Subimos a Montjuic y en el Espai Lliure nos entregan unos auriculares con los que todos los espectadores seguiremos la representación («deben estar en el canal rojo. Si se enciende en otro color, no oirán nada»). No vamos a ver teatro. No vamos a asistir a una radionovela. Lo que vamos a experimentar tiene algo de ambas cosas y también de performance, de inmersión absoluta, de experimento milimetrado. En la sala, multitud de aparatos electrónicos de control de sonido, cables, micrófonos y cajas con elementos que, nos sugiere la vaga experiencia común, pueden servir para crear efectos especiales sonoros. Efectos de sala. El foley.
Nos ponemos los auriculares y empezamos a ser conscientes de algo que no notamos antes: ya se está produciendo un sonido de fondo y una voz. La encontramos entre el personal en la sala: es Mònica Almirall, de Atresbandes, que calmadamente recita el título de la obra de Wells una y otra vez, en todos los idiomas posibles. Muy probablemente, todos a los que se haya traducido. Menos el catalán: ese llegará cuando la función dé comienzo. E inmediatamente después, los latidos y la respiración de Almirall.
No hay narración. No hay contexto. Apenas dos diálogos, aparentemente triviales y desconectados del argumento de la novela, y una escena clara y terrible. Aparte de eso, paisajes e impresiones sonoras, cada vez más opresivas: del sonido de nuestra civilización a los intentos de tranquilización de los medios de comunicación a un aparente pandemonio de distorsiones. El foley nos permite afianzar nuestra atención en una terrorífica experiencia humana concreta, pero luego volvemos a perdernos sin un argumento claro que nos haga entender qué está pasando. La palabra no importa.

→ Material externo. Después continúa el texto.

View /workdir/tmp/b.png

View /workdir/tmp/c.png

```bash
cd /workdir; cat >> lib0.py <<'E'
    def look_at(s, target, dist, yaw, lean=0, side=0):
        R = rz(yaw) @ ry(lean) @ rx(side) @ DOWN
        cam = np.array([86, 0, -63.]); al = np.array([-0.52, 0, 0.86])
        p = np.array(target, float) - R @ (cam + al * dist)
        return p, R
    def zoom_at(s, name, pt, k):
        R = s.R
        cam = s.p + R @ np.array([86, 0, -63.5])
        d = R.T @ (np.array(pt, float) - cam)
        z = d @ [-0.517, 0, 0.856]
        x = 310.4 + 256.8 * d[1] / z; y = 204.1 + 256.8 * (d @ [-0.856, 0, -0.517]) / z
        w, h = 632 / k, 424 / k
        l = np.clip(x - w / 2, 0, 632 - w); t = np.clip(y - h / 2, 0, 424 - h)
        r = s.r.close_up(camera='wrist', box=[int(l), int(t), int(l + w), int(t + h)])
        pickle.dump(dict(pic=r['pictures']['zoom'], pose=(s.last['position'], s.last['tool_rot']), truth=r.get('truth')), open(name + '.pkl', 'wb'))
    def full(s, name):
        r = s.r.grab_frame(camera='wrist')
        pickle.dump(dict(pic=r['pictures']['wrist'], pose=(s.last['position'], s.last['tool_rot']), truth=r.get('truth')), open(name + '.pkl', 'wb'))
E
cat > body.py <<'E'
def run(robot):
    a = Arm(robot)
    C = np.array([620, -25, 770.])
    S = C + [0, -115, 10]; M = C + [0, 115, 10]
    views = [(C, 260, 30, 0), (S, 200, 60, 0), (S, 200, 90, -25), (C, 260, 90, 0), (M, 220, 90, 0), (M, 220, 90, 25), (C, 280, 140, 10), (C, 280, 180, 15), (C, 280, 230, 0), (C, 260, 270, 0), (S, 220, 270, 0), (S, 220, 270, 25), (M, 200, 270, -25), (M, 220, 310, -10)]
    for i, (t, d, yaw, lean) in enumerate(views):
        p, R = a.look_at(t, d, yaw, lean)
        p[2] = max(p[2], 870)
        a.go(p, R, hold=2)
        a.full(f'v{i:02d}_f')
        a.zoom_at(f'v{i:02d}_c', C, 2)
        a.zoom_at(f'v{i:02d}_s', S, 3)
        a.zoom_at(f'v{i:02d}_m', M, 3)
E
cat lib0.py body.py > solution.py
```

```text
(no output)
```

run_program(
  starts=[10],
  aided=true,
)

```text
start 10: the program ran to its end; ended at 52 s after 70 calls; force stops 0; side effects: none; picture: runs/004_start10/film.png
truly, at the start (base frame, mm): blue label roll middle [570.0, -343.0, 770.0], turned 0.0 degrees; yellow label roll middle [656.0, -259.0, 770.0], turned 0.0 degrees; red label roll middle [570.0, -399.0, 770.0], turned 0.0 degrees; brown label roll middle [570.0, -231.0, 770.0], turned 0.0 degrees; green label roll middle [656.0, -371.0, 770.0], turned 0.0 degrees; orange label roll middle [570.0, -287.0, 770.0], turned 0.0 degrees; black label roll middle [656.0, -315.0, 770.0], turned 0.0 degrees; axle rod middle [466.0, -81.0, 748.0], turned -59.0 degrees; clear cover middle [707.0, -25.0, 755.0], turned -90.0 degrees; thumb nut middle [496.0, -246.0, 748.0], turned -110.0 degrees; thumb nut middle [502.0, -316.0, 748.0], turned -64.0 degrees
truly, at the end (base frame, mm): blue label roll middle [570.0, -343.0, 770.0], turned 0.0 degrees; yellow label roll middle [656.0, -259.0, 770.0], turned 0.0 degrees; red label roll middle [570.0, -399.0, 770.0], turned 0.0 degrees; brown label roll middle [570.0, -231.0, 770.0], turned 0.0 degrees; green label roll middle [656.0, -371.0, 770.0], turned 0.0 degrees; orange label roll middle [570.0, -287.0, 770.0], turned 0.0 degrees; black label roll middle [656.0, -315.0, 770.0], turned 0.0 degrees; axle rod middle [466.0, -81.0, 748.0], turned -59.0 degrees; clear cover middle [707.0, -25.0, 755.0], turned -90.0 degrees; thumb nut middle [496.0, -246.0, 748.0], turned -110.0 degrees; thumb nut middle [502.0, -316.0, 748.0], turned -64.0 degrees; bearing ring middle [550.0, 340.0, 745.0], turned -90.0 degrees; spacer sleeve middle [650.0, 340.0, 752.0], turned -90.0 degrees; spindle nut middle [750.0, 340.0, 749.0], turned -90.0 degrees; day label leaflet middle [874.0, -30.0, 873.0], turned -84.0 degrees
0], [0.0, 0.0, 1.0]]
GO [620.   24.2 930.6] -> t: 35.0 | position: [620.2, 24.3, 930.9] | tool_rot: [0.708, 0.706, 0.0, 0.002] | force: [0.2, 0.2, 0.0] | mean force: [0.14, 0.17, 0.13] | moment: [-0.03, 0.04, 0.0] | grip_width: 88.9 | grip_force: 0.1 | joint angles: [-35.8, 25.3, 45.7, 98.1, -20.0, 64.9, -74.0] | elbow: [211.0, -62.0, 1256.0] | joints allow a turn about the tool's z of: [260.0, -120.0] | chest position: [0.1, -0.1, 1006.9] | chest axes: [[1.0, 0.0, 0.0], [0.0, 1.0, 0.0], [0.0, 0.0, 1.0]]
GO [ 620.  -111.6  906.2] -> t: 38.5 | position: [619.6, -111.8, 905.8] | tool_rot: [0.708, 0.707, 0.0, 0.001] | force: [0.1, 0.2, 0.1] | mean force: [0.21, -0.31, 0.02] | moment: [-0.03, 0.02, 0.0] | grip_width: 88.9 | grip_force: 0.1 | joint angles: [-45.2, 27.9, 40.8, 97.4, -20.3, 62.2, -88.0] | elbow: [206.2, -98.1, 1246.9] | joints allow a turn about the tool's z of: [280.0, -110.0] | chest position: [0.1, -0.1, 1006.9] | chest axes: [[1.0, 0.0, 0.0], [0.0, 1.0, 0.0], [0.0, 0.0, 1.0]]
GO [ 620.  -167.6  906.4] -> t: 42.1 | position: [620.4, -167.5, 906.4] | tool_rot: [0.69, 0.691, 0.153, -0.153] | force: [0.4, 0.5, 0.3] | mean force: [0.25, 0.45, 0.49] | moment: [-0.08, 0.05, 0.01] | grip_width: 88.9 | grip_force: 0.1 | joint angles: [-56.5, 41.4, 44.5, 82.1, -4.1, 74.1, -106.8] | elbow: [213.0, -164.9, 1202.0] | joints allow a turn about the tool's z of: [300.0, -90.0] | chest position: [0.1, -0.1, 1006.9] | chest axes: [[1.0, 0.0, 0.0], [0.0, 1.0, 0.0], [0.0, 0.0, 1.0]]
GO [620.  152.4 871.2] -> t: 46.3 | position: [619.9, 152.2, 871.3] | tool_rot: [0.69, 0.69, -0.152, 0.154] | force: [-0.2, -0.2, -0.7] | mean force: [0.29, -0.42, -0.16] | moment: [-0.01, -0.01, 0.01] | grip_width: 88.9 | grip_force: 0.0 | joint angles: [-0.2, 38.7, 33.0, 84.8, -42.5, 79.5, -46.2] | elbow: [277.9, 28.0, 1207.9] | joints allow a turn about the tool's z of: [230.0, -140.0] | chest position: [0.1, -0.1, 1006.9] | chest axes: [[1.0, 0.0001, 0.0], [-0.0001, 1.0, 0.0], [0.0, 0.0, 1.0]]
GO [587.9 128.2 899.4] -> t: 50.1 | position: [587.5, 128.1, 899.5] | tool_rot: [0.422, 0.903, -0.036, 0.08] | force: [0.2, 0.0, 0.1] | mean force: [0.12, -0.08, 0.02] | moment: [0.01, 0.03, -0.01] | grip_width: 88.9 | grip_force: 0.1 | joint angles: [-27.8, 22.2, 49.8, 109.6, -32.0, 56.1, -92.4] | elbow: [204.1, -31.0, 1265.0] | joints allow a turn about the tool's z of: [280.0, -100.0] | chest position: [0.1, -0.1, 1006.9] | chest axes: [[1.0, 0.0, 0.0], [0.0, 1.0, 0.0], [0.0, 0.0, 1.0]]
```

O esa es la sensación que tendría un desconocedor de La Guerra de los Mundos que asista a esta experiencia sonora. Caos, desconcierto, aturdimiento. Y los personajes humanos que viven el desastre de la invasión de Marte en la novela, no la han leído, ni tienen el conjunto de informaciones que nos transmite su narrador. No: quien no conozca bien La Guerra de los Mundos, está sintiendo el mismo alud de sensaciones terribles y opresivas que sus personajes. Estar alejado realmente del contexto permite sumergirse en una experiencia personal definitiva.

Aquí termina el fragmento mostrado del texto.